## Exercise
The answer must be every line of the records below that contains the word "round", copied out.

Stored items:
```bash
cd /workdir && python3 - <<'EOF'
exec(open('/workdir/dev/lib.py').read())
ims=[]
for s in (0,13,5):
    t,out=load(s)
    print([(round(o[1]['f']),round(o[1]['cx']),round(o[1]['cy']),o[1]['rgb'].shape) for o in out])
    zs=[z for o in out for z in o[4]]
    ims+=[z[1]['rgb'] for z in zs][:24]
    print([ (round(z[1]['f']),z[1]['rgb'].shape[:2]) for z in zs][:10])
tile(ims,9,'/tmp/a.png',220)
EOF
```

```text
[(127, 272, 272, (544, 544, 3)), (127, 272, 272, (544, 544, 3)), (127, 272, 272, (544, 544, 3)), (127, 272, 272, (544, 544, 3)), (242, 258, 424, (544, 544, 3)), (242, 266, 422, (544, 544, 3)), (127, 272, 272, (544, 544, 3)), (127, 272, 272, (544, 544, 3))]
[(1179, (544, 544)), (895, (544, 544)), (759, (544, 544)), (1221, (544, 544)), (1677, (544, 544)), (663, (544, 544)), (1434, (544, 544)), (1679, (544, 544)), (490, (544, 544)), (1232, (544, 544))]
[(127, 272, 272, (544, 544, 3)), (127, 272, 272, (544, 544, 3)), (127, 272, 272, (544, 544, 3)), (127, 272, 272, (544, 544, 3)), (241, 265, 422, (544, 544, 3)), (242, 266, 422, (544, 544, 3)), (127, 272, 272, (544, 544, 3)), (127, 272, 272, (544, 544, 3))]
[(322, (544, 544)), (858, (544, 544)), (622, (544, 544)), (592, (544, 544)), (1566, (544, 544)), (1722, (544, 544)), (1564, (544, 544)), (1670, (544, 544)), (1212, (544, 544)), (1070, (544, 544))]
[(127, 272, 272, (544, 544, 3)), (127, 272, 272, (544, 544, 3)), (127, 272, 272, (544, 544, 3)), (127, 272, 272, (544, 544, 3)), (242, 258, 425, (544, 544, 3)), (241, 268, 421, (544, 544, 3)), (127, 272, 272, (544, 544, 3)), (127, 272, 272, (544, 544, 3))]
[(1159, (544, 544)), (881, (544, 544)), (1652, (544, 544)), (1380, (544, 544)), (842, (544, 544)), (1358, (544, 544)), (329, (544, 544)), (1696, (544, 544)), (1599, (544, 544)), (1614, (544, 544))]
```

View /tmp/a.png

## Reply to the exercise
    print([(round(o[1]['f']),round(o[1]['cx']),round(o[1]['cy']),o[1]['rgb'].shape) for o in out])
    print([ (round(z[1]['f']),z[1]['rgb'].shape[:2]) for z in zs][:10])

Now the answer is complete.